UMSL CAMPUS (KTVI-FOX2now.com) - Tearing down the Berlin Wall and what that meant to all of us was brought home today at the University of Missouri in St. Louis. The campus joined some 30 colleges and universities nationwide to mark the 20th anniversary of when the fall of the Berlin Wall. Many students who marked the occasion were not old enough to remember the actual event.

UMSL students turned out along with high schools from all over Missouri to remember the wall and hear, many for the first time, the words of Ronald Regan at the Brandenburg Gate: "Mr. Gorbachov. Tear down this wall."

Students rushed through a wall imprinted with the German word for "freedom." They symbolized the East Germans who came in droves back on November 9, 1989.

On student remarked, "It was the end of the Cold War, the beginning of a fully-united Europe, and proof that peaceful change is possible, even in the moments when it seems most unlikely."

The observance impressed Dr. Bernd von Muerchow-Pohl who runs the German Information Center in Washington, D.C. He says concrete souvenirs from the wall are everywhere.

Dr. Bernd von Muerchow-Pohl said, "There are quite a lot of places in the United States have pieces. One is in Fulton, Missouri, for example."

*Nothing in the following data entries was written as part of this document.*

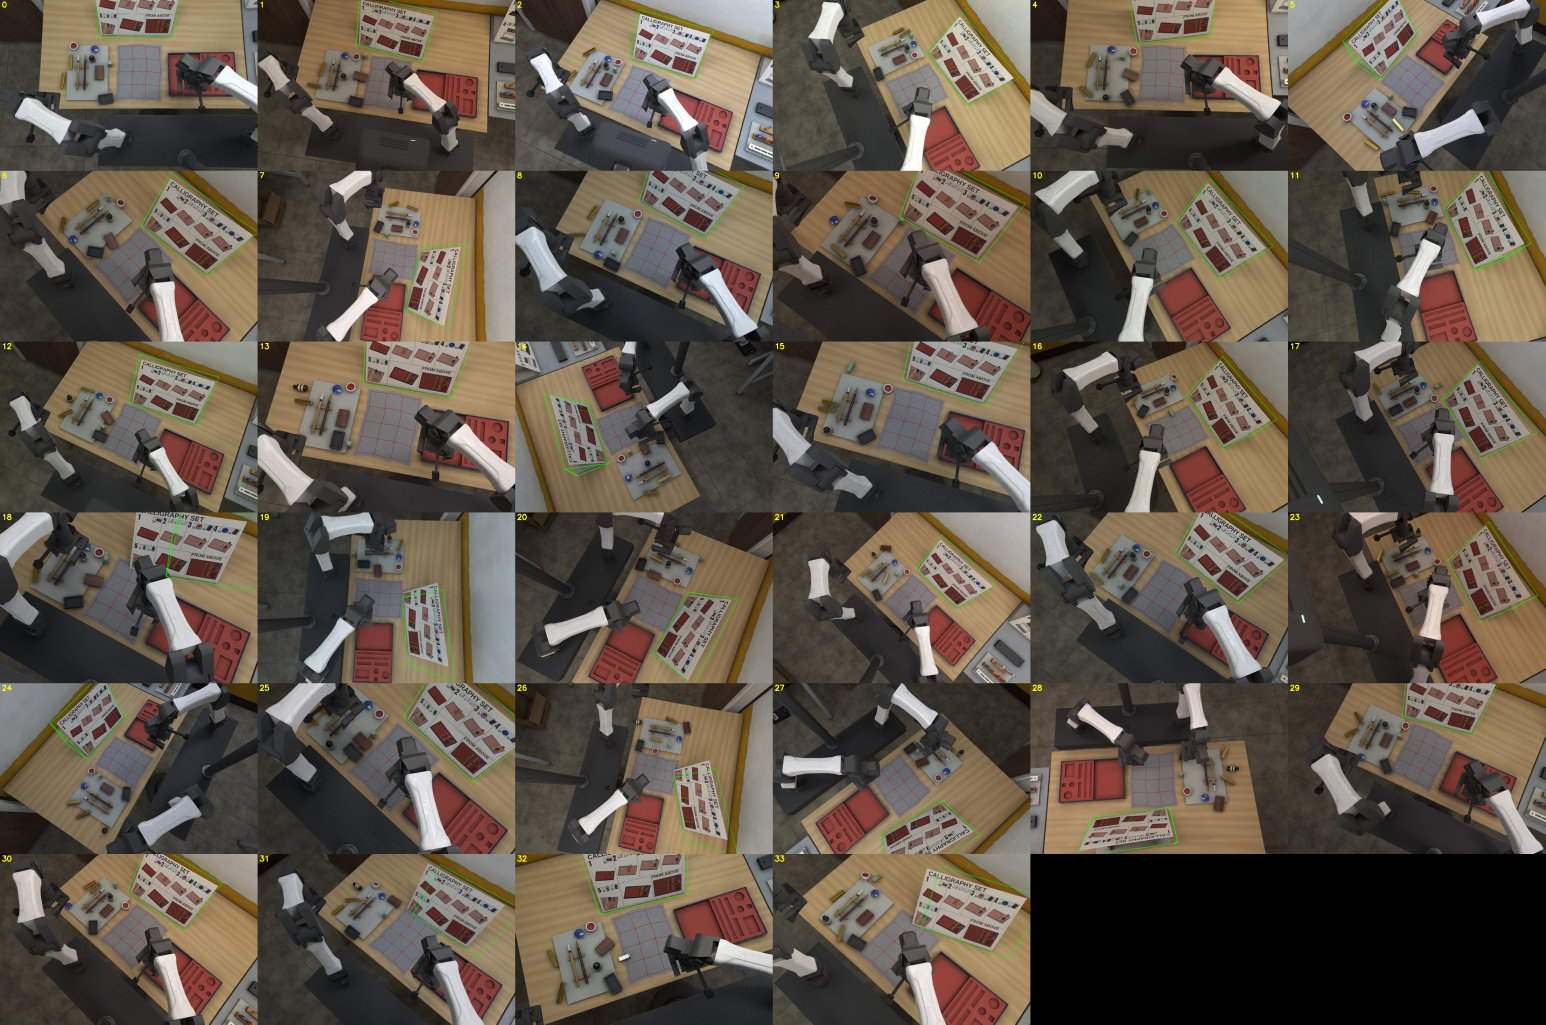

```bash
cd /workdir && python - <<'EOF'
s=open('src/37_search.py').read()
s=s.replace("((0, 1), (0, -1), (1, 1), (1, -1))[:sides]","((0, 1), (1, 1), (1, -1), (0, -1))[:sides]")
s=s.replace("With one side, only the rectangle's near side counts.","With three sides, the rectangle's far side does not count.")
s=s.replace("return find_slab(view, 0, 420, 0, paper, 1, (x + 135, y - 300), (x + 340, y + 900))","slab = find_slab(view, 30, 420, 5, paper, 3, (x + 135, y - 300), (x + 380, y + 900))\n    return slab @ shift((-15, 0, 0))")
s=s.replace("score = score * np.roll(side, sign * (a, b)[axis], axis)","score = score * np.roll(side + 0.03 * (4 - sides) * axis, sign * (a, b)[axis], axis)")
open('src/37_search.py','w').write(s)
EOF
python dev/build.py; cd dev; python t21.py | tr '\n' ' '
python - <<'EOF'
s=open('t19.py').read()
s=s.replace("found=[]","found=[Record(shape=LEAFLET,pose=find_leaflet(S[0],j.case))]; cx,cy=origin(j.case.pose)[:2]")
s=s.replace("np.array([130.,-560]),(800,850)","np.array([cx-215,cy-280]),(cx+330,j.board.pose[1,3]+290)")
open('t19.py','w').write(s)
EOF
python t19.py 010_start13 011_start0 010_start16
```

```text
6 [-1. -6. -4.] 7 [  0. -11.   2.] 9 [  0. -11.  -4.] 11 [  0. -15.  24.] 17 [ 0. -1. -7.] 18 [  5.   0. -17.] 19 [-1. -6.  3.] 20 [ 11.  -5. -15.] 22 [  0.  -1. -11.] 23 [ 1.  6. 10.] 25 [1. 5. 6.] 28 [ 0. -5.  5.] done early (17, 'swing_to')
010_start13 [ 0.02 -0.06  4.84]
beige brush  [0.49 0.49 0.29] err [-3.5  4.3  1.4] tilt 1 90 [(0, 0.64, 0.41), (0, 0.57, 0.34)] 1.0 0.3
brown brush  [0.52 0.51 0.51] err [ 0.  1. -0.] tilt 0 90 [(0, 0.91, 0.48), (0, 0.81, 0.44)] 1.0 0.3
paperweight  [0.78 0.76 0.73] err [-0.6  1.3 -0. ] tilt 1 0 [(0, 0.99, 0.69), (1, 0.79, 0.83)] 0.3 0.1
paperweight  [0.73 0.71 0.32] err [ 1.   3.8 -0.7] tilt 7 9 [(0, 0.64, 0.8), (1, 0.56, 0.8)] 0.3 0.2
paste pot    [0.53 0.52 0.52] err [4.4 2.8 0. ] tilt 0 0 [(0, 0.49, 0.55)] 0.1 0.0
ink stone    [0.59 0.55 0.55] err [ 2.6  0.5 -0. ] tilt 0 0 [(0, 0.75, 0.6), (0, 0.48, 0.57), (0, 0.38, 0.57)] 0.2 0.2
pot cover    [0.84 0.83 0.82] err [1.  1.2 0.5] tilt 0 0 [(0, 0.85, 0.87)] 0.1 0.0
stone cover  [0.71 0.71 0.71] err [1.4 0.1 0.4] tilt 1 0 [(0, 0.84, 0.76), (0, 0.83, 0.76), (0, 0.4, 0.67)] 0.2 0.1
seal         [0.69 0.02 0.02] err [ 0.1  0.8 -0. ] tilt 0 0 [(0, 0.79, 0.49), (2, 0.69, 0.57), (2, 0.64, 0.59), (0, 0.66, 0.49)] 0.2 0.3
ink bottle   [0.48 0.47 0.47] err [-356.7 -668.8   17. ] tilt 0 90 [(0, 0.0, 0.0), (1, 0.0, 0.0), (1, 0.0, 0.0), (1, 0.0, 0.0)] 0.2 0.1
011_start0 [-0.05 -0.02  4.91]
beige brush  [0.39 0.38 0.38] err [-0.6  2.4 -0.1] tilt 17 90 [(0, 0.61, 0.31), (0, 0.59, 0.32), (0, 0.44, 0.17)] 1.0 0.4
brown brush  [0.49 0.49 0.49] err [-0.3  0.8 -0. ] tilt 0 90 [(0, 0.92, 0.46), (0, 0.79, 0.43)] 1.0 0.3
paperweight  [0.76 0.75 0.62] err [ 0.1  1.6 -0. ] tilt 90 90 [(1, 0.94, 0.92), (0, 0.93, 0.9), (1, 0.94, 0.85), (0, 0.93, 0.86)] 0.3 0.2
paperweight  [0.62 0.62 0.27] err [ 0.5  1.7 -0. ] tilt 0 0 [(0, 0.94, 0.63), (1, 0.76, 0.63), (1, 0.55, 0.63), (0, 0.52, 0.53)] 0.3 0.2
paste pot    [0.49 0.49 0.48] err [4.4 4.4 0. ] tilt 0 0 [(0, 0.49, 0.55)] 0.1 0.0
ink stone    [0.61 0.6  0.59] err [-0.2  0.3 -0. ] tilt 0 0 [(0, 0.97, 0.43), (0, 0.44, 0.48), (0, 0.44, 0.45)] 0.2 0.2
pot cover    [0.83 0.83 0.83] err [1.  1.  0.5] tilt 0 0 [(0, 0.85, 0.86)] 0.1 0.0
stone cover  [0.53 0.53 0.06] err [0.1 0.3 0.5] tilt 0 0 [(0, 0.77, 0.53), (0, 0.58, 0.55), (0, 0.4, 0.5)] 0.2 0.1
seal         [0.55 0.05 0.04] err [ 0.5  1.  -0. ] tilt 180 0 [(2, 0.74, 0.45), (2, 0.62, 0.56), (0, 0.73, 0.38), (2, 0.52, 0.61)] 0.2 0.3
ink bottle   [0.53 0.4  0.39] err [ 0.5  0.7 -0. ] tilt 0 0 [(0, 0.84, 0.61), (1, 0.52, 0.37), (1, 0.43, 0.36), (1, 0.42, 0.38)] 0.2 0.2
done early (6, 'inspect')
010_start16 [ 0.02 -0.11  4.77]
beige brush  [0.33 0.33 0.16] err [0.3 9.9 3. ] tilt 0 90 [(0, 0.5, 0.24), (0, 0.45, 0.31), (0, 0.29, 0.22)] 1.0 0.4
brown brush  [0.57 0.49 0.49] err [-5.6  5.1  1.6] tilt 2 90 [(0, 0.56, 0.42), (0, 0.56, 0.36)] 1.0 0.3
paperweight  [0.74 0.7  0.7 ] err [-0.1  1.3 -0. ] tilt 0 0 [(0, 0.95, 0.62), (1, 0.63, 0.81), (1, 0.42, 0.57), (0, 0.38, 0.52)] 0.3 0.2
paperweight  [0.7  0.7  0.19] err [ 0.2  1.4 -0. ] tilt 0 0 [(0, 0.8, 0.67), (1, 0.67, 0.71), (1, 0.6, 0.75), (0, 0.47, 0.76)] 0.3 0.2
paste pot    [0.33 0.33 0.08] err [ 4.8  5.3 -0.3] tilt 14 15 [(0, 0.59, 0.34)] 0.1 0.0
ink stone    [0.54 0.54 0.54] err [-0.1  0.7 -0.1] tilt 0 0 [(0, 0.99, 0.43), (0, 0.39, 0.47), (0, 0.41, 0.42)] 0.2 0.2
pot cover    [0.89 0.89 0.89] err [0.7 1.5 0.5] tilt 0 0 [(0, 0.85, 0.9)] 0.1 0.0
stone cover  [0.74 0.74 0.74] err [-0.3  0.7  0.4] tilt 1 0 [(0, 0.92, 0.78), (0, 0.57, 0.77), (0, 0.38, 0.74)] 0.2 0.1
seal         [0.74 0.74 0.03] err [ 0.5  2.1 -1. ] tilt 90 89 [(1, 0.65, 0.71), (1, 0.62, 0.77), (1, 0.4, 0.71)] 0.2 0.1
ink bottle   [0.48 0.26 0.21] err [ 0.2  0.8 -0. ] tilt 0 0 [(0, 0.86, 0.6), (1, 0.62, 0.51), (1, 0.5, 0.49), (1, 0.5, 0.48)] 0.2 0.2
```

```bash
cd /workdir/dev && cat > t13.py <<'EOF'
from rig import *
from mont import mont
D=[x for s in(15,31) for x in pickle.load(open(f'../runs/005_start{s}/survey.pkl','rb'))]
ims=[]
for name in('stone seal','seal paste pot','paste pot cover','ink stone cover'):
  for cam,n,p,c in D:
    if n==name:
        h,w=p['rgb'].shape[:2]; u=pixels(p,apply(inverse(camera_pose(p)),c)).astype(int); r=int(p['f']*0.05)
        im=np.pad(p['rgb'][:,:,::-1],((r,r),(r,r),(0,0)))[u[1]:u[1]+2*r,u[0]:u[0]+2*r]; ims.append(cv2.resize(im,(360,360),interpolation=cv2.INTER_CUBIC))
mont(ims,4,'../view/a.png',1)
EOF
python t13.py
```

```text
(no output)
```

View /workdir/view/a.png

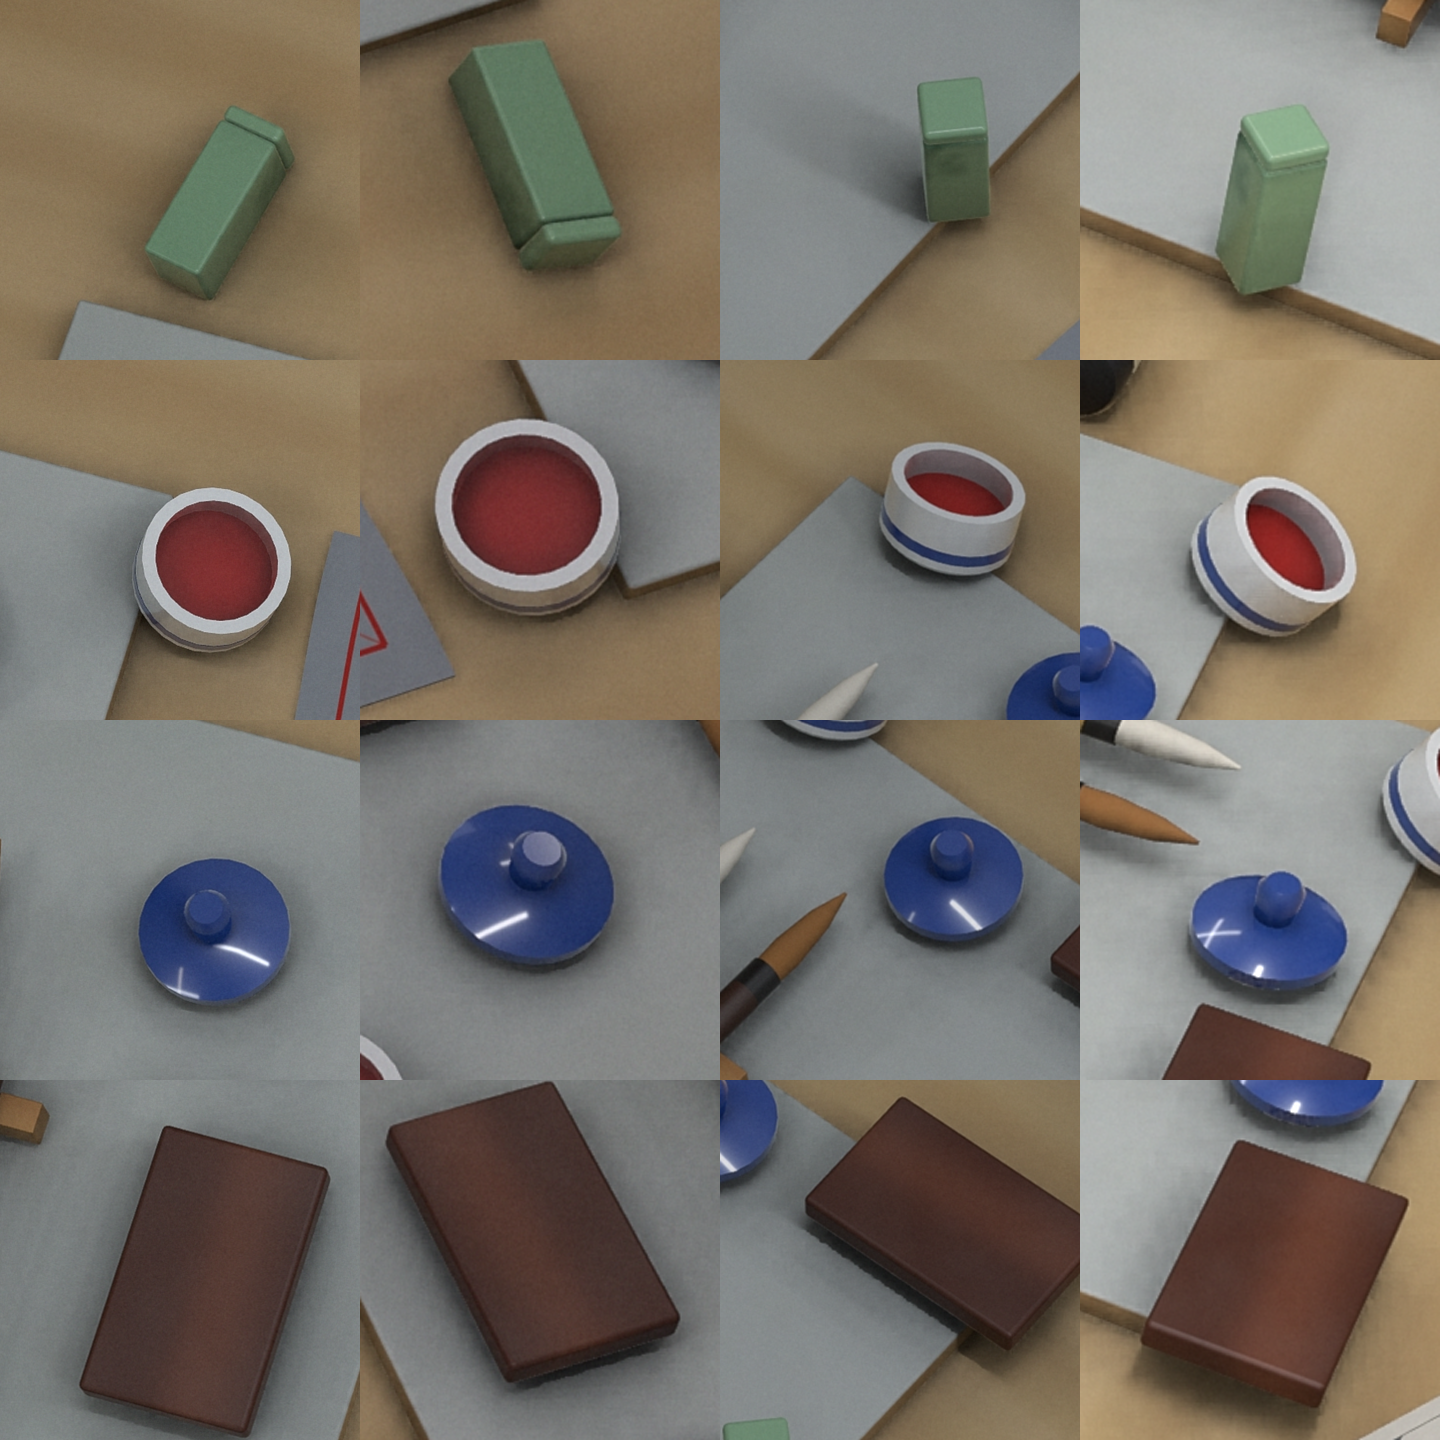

Larry Marsh, who runs UMSL's German Culture Center, says, "The teachers care about it and virtually every German teacher in the country has gone to Berlin at some time and knows exactly what it means."

From here many went to Fulton, home of Churchill's famous "iron curtain" speech, to visit the huge section of the wall there. Westminster College in Fulton joined UMSL as the only two schools in Missouri to celebrate the anniversary.

The Berlin Wall built by communists stood for 28 years. The only reminder now is a series of inlaid bricks that trace its path.